Purworejo | bagelenchannel.com – Di masa kejayaannya gerabah asal Desa Wonoroto, Kecamatan Purworejo, Kabupaten Purworejo, Jawa Tengah, pernah merajai dan menyedot minat pasar lokal maupun luar daerah. Namun kini keberadaan kerajinan yang pernah menjadi primadona di wilayah tersebut, sungguh sangat menyedihkan, bahkan bisa dikatakan mati suri, mati enggan hidup pun tak mau.
Padahal dahulu para perajin setempat membuat berbagai karya seperti padasan atau tempat air wudhlu, gentong, pot bunga, kuali, klenthing, guci dan vas bunga. Bahkan tidak sedikit perajin yang bekerjasama pemasaran dengan galeri di Yogyakarta. Utamanya produk guci dan vas bunga untuk dijual di Kota Gudeg dan sekitarnya. Namun kerjasama itu tidak bertahan lama. Hal itu seakan menjadi kenangan indah pada masa jayanya puluhan tahun silam.
Namun fakta kini berkata lain, di tengah perubahan dan perkembangan jaman serta pesatnya kemajuan ilmu pengetahuan dan teknologi seperti sekarang ini, justru keberadaan para perajin gerabah itu, terus meredup tergerus oleh jaman digital yang serba canggih. Warga masyarakat, kini sudah mulai bergeser, beralih ke peralatan rumah tangga yang terbuat dari plastik dan logam dibanding gerabah.
Menurut salah satu perajin gerabah yang masih mencoba untuk bertahan, Widiyanto alias Kelik, bahwa kesulitan pemasaran menjadi pemicu utama meredupnya bisnis gerabah di daerahnya.
“Berbagai inovasi dilakukan dalam beberapa bulan terakhir ini, yakni dengan memproduksi souvenir bedug Pendowo yang merupakan bedug terbesar di dunia, kemudian becak, serta kaligrafi,” katanya.
Namun demikian belum bisa maksimal seperti yang diharapkan. Untuk mencoba bertahan ia masih terus memproduksi beberapa jenis gerabah yang lazim digunakan masyarakat perdesaan.
“Diantaranya blengker dan kendil, karena hanya dua jenis itu yang masih laku terjual untuk sekedar bertahan. Sekarang blengker hanya dipakai rumah tangga untuk memasak dengan kayu, sedangkan kendil untuk keperluan adat tertentu,” imbuhnya.
Diceritakan juga, bahwa dahulu perajin gerabah di Desa Wonoroto berjumlah hingga belasan. Namun kini hanya tinggal satu dua saja yang tetap bertahan, sementara perajin gerabah lainnya telah beralih ke usaha lain.
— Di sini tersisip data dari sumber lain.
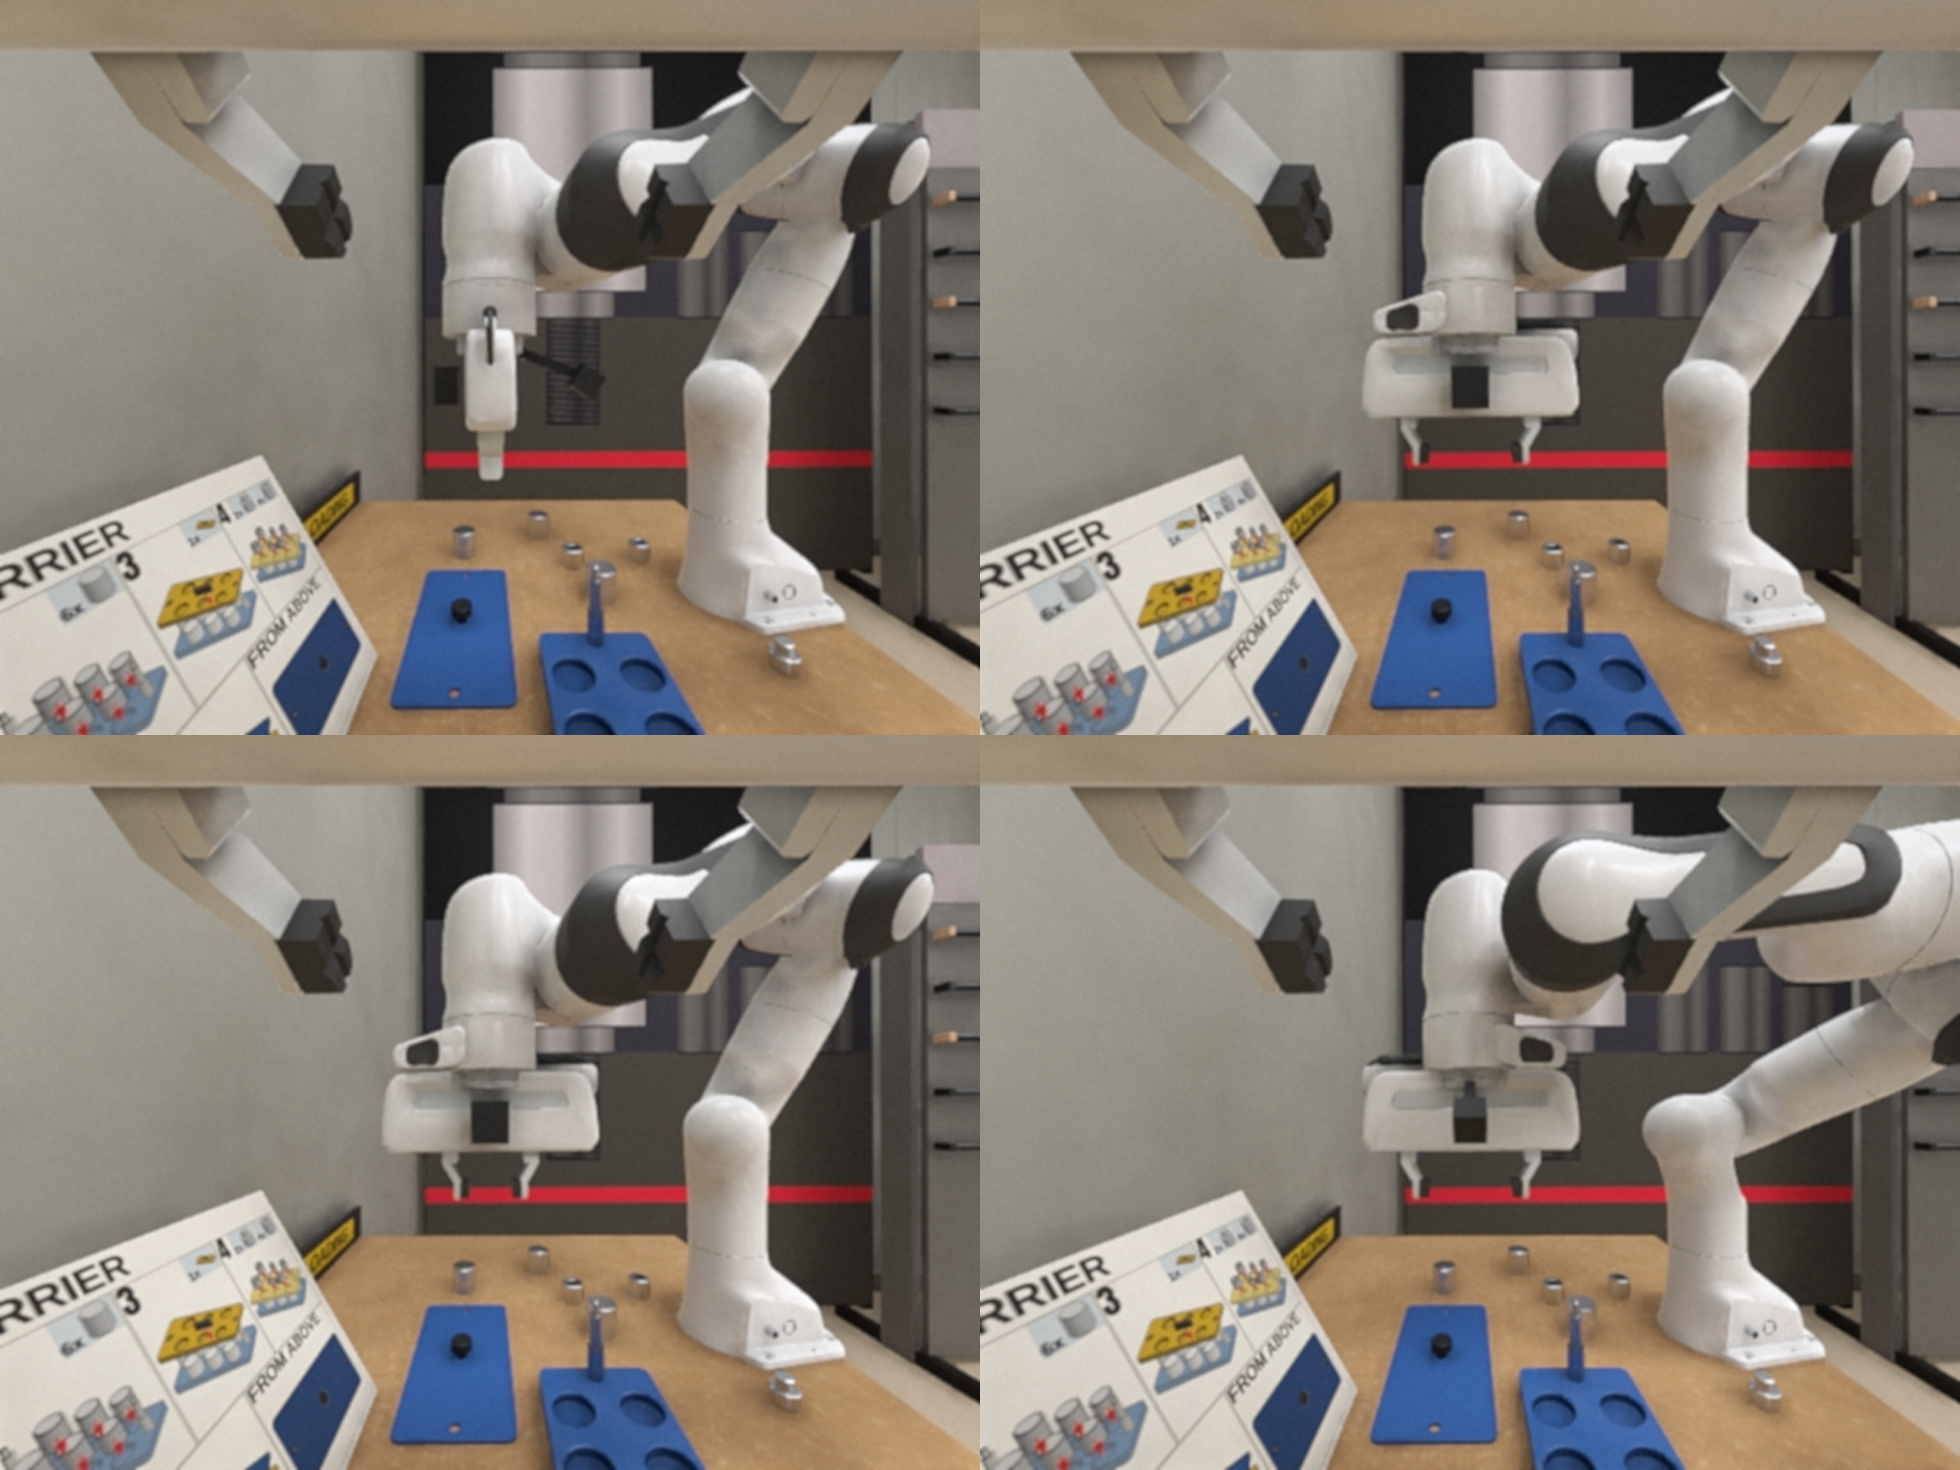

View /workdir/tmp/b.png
Ada juga yang bertahan dengan membuat batu bata merah dan genting.
“Ada juga yang berupaya dengan membuat topeng tanah liat untuk mainan anak-anak, hiasan dinding dan gantungan kunci. Karena dipandang prospeknya kurang bagus, sehingga saat ini tidak ada anak muda yang mau belajar membuat gerabah. Buruh gerabah tidak bisa untuk penghasilan pokok,” pungkasnya.